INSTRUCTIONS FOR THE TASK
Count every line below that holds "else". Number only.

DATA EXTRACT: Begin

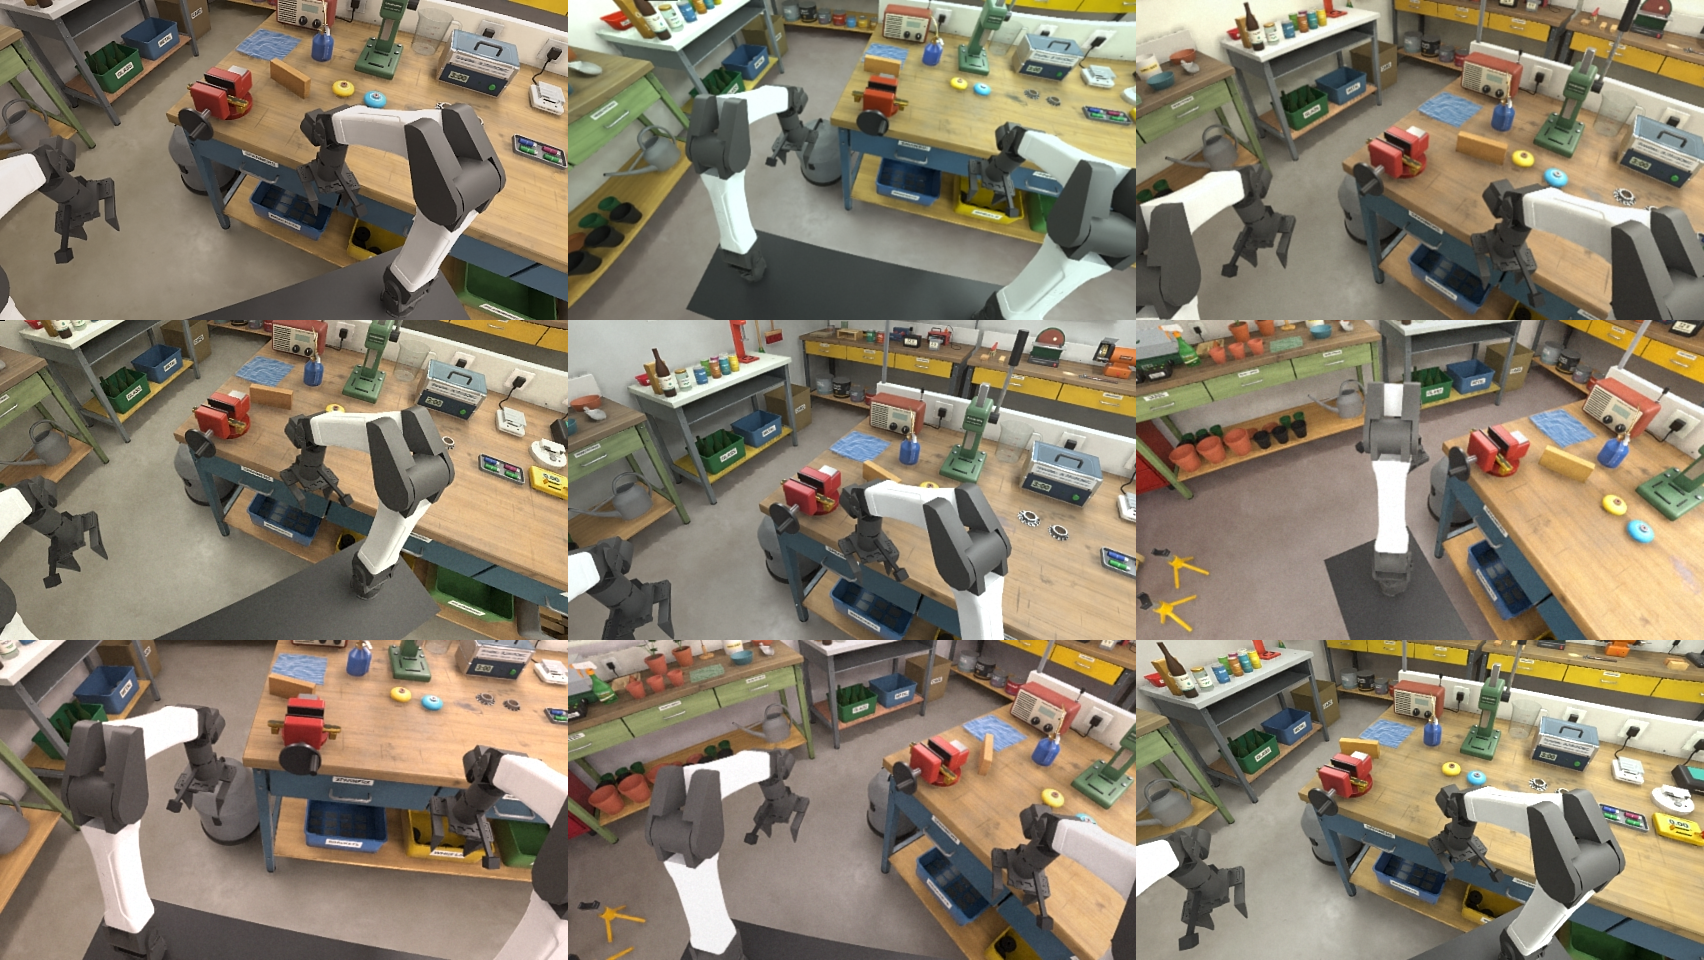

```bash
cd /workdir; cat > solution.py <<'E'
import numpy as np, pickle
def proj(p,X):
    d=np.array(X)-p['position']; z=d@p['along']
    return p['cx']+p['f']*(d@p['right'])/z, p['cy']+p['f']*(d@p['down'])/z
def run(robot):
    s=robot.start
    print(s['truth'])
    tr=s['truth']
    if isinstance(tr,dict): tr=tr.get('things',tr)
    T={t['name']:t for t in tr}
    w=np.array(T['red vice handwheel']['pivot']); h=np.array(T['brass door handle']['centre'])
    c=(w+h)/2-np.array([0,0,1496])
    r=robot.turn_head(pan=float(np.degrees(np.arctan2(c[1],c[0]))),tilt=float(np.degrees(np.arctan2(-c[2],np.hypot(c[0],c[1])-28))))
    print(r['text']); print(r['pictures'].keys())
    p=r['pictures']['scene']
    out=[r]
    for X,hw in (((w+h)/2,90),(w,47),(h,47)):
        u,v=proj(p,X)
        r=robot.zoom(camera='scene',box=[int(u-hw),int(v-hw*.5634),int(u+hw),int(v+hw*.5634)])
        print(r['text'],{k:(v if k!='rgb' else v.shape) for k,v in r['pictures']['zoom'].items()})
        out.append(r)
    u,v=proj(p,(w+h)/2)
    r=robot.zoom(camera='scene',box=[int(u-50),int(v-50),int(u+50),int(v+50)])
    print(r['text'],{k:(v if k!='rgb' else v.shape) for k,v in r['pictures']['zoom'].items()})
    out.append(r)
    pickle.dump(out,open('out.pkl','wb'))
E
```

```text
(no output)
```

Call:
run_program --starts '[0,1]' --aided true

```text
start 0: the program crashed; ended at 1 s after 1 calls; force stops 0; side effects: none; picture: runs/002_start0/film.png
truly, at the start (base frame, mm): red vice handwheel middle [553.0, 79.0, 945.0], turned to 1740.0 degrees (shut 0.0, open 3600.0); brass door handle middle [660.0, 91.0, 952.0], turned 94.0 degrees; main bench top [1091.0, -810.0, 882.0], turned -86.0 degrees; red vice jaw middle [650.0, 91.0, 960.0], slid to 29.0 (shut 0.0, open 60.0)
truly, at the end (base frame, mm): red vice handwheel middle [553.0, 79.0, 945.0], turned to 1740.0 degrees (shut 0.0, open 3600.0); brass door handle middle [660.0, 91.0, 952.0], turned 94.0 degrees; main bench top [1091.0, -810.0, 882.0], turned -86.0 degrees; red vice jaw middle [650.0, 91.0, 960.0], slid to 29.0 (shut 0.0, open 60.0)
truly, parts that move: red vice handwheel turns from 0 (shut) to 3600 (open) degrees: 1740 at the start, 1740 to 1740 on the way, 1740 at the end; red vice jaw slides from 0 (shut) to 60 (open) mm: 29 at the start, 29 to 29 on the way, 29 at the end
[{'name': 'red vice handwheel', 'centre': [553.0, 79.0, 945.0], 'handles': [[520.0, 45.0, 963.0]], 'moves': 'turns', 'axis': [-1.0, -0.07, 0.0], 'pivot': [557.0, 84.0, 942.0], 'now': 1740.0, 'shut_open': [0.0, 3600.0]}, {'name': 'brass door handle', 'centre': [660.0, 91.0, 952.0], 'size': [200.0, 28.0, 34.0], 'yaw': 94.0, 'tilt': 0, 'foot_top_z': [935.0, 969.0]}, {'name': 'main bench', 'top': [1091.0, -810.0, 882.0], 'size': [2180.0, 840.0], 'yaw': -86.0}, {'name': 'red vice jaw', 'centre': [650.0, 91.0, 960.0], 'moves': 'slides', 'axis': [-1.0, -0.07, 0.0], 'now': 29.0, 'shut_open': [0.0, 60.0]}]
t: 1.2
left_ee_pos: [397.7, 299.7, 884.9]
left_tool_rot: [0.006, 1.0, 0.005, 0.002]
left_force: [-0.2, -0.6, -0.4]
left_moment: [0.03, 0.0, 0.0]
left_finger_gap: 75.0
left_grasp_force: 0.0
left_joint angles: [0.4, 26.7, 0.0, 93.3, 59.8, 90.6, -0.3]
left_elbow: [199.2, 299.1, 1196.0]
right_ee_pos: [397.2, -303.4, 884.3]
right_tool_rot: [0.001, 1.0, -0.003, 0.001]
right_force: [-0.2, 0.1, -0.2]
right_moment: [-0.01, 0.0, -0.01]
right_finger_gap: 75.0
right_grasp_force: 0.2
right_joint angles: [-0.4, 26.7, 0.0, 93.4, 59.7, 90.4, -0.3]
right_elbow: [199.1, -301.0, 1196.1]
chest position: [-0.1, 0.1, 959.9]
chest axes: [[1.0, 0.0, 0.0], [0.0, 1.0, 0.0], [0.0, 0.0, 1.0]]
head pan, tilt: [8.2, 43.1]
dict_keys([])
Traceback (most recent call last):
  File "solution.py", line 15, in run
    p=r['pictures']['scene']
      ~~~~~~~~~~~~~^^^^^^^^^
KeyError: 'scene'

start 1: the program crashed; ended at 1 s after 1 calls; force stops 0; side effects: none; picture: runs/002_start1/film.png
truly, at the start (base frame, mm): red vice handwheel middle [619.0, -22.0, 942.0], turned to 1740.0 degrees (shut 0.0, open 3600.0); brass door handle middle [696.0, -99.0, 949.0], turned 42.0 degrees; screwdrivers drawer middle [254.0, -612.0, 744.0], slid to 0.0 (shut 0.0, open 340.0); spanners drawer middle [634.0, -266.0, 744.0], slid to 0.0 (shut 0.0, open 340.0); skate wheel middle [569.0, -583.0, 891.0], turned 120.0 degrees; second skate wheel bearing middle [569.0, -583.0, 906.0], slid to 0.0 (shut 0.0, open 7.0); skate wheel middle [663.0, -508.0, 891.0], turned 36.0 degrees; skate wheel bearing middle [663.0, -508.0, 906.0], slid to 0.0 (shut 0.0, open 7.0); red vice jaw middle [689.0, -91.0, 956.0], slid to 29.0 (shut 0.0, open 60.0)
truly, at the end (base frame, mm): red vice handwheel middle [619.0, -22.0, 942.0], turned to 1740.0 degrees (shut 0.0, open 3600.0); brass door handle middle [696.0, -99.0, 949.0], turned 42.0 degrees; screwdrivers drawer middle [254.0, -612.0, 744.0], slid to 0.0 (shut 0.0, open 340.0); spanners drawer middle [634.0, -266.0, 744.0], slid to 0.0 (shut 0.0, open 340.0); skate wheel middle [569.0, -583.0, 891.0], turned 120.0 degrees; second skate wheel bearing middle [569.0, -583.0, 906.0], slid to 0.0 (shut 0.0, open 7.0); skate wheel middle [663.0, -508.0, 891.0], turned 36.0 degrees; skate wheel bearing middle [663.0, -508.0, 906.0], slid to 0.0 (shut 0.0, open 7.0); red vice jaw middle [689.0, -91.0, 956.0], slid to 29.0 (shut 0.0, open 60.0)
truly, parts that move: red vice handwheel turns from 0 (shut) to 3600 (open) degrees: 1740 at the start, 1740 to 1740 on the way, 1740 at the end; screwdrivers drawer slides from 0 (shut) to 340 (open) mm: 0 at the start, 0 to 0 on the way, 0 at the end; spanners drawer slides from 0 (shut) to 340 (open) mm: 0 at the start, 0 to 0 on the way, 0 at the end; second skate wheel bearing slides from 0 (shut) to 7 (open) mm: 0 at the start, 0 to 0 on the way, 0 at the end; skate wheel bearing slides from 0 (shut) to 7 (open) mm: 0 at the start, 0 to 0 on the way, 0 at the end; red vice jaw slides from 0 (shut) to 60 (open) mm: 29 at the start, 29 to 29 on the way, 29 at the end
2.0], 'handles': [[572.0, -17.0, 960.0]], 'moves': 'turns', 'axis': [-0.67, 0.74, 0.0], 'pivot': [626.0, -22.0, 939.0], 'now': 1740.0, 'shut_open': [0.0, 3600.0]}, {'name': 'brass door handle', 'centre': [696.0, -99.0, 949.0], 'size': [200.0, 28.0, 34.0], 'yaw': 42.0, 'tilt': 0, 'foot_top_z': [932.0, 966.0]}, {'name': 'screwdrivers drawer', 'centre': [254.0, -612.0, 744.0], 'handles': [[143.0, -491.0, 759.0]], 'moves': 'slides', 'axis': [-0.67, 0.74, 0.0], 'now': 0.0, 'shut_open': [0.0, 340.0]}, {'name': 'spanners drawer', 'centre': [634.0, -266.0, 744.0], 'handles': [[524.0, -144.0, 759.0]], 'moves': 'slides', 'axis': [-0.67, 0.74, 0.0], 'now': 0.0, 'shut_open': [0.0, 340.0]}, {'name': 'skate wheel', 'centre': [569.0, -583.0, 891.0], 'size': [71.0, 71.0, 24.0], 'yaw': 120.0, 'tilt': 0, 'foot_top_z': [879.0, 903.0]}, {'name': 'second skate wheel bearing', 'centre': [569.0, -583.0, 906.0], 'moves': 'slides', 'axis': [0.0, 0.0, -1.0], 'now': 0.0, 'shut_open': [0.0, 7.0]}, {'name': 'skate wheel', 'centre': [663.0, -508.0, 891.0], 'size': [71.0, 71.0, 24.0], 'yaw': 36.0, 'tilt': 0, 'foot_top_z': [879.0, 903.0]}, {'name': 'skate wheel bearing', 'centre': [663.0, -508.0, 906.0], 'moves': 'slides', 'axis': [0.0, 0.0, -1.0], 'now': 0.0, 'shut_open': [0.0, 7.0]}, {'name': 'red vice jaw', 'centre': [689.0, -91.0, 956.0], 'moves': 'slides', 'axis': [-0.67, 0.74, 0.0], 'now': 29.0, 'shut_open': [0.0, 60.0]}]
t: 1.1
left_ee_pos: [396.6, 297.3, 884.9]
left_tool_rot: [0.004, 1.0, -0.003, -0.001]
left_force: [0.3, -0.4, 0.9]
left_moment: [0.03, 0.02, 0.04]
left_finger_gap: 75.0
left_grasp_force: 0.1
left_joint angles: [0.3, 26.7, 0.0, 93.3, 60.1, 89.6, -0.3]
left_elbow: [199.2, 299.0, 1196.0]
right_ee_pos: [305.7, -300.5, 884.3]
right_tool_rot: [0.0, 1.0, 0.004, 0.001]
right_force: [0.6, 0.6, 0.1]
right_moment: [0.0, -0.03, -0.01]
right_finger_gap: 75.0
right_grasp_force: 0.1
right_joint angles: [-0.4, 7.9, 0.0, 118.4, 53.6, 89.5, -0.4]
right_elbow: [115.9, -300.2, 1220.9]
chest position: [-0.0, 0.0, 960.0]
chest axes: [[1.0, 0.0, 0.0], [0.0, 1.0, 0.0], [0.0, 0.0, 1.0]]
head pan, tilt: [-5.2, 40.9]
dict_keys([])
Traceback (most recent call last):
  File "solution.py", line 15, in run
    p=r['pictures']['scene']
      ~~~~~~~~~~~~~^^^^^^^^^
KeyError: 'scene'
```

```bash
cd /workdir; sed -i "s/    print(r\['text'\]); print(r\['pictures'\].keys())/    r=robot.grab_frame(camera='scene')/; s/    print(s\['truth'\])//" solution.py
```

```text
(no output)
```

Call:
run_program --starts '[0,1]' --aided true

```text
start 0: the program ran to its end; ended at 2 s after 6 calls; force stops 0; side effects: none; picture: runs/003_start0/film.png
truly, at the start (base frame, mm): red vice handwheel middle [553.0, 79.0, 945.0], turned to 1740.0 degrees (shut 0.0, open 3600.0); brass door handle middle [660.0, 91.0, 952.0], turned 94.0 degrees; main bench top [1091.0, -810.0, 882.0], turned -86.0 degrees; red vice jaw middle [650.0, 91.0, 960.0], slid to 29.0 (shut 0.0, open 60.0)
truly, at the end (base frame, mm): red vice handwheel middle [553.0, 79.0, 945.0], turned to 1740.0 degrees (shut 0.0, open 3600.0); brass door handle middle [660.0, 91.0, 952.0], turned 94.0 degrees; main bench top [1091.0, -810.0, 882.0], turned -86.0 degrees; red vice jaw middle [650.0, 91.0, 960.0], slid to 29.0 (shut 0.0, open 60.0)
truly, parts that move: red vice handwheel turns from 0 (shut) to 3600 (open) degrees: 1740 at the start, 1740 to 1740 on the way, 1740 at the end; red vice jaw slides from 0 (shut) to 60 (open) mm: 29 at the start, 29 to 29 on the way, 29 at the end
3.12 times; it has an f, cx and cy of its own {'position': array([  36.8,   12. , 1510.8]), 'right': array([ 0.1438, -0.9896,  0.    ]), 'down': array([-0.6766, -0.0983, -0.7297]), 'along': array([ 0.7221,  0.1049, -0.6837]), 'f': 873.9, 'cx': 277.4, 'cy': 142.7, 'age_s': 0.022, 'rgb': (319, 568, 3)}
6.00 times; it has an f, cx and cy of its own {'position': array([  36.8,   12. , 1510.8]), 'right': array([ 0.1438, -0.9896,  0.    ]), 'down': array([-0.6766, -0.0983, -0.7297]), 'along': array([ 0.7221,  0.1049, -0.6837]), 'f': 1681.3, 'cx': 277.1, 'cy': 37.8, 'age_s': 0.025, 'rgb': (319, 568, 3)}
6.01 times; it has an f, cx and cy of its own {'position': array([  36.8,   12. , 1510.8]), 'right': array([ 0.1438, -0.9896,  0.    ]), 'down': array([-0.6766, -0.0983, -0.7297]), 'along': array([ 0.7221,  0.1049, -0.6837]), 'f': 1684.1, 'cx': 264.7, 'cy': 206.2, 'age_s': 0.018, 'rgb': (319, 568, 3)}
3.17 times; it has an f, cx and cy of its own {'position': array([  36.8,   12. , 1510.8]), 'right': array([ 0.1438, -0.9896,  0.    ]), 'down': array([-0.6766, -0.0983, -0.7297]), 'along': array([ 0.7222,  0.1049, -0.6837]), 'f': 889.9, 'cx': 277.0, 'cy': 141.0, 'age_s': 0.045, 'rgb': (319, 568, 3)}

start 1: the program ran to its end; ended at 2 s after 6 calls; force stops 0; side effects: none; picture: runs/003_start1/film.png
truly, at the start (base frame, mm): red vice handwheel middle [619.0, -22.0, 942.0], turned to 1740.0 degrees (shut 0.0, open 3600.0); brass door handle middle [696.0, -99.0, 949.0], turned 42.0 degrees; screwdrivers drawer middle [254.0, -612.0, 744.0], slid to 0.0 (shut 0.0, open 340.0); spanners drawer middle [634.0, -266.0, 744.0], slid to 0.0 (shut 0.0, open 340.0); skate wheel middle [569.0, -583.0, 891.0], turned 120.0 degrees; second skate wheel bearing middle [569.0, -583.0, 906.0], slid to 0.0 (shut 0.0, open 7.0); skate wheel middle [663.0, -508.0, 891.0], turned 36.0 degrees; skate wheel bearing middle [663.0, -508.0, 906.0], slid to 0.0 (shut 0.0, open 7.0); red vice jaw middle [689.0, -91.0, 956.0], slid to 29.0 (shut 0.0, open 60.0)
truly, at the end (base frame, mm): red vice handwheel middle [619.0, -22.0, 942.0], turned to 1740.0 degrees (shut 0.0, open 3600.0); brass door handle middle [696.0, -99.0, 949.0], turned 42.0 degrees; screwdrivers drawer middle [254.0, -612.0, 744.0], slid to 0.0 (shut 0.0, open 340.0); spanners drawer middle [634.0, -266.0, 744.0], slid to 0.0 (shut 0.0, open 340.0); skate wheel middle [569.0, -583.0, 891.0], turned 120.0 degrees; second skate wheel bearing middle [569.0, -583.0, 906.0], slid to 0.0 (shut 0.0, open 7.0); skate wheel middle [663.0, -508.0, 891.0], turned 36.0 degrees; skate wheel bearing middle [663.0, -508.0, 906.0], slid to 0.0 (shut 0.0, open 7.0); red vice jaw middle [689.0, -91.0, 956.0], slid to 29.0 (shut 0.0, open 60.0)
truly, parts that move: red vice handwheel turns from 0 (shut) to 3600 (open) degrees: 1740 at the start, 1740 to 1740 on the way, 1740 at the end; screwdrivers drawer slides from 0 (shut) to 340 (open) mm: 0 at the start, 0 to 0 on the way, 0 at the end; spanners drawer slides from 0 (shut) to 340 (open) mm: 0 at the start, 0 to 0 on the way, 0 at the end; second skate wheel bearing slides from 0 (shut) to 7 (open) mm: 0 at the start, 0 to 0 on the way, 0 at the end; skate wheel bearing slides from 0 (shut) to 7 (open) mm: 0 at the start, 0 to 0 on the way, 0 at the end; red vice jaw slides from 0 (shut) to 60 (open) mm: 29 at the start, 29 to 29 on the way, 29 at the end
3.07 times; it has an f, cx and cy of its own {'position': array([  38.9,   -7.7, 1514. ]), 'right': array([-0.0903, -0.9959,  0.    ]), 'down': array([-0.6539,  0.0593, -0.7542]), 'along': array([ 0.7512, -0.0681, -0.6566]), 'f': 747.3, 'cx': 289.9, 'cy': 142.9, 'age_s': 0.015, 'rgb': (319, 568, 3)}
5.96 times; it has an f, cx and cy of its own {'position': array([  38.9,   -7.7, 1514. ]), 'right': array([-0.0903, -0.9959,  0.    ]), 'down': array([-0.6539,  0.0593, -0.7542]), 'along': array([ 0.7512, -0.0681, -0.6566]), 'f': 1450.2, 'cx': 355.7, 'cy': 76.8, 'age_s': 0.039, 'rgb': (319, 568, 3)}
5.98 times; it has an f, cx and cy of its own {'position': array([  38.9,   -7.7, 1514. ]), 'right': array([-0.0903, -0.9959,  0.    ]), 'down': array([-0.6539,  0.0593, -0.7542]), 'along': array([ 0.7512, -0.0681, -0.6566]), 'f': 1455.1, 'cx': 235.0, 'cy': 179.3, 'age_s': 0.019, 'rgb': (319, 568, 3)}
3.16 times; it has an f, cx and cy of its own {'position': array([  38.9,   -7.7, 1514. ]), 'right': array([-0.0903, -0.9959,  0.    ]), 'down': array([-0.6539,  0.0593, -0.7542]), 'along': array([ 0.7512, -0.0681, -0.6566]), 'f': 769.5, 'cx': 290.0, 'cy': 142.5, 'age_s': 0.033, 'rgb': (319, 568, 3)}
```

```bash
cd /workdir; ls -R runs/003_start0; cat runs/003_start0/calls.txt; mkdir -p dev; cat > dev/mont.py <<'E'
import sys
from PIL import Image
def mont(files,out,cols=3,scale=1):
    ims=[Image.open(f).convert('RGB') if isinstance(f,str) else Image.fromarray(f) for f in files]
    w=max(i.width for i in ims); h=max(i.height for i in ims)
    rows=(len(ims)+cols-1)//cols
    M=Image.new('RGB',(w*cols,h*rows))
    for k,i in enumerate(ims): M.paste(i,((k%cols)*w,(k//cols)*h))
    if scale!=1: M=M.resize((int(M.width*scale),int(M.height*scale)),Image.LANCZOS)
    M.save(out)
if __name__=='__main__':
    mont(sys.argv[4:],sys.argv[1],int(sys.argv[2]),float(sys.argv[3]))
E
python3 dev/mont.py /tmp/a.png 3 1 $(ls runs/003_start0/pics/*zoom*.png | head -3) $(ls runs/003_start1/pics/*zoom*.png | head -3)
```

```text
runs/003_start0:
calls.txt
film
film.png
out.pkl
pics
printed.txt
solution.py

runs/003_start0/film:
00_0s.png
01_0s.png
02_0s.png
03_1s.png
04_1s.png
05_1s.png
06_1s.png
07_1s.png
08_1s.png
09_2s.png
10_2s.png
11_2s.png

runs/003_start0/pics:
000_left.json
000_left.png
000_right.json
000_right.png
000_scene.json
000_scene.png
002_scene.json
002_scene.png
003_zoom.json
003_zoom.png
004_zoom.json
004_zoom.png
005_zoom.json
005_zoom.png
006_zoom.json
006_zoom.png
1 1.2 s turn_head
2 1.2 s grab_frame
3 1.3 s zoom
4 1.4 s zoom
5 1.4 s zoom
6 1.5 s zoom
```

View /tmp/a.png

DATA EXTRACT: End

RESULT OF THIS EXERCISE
3